Macmillan Cancer Support is helping our Trust deliver a better experience for people with cancer in north west London through the navigators programme, funding for clinical nurse specialists, and much more.
Macmillan Cancer Support and Imperial College Healthcare NHS Trust are working together to deliver a better experience for people with cancer in north west London.
Together we are using evidence and expert knowledge to shape services so that all patients experience the best possible care and support, at every stage of their journey, from diagnosis to end of treatment and beyond.
The aim is to ensure that no one faces cancer alone.

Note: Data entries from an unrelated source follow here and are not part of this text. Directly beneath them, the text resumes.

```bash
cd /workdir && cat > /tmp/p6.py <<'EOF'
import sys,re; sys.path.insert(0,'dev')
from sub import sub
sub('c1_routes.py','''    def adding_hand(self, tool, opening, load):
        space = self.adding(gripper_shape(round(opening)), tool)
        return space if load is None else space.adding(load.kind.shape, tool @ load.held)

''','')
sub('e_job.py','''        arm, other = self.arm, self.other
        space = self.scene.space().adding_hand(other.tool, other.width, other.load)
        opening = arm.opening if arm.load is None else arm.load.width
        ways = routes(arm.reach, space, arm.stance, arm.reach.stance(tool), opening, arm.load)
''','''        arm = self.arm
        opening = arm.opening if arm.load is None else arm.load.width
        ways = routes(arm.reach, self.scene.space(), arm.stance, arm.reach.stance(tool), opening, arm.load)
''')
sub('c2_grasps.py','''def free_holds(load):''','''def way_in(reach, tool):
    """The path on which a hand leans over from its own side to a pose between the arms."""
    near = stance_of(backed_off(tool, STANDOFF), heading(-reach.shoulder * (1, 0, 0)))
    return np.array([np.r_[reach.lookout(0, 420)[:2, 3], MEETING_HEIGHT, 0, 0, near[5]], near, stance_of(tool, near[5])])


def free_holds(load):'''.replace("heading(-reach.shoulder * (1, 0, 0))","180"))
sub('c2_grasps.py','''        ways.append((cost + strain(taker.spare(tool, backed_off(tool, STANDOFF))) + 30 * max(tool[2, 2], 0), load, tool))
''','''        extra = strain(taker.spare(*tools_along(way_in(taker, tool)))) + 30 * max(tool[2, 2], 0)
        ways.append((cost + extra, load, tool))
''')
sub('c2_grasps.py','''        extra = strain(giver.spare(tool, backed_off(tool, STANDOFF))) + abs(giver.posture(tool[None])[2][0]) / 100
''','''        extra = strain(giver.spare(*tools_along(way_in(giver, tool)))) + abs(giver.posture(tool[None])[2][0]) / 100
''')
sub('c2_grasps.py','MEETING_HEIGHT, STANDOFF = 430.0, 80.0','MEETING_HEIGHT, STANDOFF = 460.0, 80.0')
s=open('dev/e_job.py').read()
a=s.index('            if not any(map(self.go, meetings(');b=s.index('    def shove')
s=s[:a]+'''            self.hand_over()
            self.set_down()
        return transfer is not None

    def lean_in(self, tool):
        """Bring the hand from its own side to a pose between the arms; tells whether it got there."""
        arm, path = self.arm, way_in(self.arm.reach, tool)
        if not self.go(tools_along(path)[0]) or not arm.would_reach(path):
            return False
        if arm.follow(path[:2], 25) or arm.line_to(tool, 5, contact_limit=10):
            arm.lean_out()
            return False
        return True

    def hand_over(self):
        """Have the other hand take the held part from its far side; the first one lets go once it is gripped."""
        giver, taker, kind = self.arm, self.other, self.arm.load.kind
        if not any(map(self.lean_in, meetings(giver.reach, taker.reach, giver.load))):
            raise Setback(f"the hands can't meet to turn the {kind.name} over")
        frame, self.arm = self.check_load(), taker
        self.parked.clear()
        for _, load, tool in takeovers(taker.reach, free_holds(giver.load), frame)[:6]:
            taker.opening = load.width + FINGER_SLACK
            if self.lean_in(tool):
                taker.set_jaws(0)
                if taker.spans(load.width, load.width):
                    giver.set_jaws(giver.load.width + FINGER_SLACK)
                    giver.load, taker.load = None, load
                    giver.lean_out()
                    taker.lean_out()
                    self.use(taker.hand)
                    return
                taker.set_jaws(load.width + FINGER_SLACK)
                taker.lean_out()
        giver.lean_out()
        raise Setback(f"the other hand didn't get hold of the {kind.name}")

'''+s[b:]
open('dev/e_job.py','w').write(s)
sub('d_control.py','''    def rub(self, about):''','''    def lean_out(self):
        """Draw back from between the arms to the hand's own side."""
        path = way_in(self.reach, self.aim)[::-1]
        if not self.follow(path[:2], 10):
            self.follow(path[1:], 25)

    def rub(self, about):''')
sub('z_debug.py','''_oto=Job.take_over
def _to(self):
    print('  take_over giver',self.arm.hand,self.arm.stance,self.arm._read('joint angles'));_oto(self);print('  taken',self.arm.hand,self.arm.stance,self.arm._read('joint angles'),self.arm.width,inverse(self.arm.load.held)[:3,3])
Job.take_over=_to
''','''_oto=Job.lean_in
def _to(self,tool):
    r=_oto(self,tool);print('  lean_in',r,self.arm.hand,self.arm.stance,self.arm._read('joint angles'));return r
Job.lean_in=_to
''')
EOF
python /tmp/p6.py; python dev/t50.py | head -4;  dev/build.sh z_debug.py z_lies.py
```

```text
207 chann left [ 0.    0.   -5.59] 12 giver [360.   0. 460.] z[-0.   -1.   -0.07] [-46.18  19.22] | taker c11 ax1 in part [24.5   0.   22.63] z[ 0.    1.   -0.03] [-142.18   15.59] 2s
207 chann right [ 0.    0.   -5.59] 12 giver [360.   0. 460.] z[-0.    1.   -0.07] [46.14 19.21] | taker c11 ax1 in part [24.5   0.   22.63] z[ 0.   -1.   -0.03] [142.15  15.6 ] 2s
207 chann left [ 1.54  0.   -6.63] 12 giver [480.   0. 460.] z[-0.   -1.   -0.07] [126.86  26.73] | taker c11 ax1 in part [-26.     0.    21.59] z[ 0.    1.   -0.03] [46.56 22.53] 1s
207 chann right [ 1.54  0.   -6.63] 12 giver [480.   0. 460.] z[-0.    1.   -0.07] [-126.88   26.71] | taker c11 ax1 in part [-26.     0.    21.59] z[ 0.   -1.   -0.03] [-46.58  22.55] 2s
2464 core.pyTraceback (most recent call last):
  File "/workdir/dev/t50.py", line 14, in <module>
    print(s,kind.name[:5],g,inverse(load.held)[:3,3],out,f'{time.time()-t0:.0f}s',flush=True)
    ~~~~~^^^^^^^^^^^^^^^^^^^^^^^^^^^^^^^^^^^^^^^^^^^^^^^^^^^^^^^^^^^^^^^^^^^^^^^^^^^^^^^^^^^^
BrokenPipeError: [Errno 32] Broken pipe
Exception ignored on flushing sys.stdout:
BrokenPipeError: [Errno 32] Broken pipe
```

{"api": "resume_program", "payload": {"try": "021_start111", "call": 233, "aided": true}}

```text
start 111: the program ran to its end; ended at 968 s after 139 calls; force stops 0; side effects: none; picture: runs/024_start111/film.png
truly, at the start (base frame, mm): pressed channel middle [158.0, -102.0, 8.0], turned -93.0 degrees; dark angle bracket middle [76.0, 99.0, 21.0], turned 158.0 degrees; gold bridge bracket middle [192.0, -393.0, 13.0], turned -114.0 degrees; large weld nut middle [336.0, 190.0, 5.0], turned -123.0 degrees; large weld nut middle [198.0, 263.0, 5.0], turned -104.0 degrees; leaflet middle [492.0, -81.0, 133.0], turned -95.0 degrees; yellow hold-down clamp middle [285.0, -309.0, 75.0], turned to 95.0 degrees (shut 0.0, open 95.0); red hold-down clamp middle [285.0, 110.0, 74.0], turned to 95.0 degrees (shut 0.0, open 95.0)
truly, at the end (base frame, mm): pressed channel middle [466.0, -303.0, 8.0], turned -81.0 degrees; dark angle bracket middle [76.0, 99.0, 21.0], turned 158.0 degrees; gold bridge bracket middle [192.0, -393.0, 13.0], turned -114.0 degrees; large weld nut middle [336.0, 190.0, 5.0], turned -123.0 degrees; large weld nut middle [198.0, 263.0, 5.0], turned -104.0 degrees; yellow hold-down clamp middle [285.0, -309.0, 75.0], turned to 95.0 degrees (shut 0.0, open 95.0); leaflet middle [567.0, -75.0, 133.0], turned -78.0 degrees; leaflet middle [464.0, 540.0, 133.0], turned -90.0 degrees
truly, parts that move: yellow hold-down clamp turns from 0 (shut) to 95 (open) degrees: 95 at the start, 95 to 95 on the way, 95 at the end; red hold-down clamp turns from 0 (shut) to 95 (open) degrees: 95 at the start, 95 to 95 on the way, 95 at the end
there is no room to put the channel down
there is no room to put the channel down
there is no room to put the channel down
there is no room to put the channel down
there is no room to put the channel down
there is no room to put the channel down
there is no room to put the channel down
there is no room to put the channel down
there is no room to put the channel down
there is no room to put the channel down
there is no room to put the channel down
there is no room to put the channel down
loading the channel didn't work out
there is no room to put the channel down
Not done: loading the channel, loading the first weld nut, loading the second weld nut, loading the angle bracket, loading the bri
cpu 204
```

With almost £3 million investment from Macmillan, the partnership will:
- connect and strengthen support, so cancer patients experience a smooth treatment journey
- fully integrate cancer services and the sharing of information between different care professionals
- improve the support and self-management of people living with and beyond cancer
The partnership will also focus on training and education to enable healthcare professionals to deliver more compassionate and personalised cancer care, as well as help empower patients to take control of their own cancer treatment and care.
The first phase of the partnership started in January 2015 and has already delivered eight new cancer nurse specialists, established the navigator service, rolled out the Schwartz Rounds to facilitate staff support and reflection and begun the work looking at living with and beyond cancer. Phase one also included an innovative pilot programme that introduced 10 new patient navigators.
The team of navigators are a single telephone contact for all and any cancer patient who will help guide each person with cancer through their health service journey from detection, to diagnosis, through treatment and beyond. They are the first and single point of contact for all questions and queries – the navigators will establish who needs to help and what needs to happen, and then do it. The navigators work closely with the nurse specialist team, so if a patient phones with a clinical question, the navigators ensure that a nurse specialist returns the patient’s call. The navigators are also there to assist patients and carers by answering questions, helping with appointment bookings and accessing local support services. They are part of the multidisciplinary team supporting individual patients, and so ensure joined-up care.
The next phase of the programme focuses on taking research data from previous cancer case histories to identify patterns that have resulted in more positive outcomes for patients – then using this to refine and develop care services, patient information and support. These new services and support will then be rolled out across the care system, while enhancing co-ordination and collaboration between all levels of health, social and community care.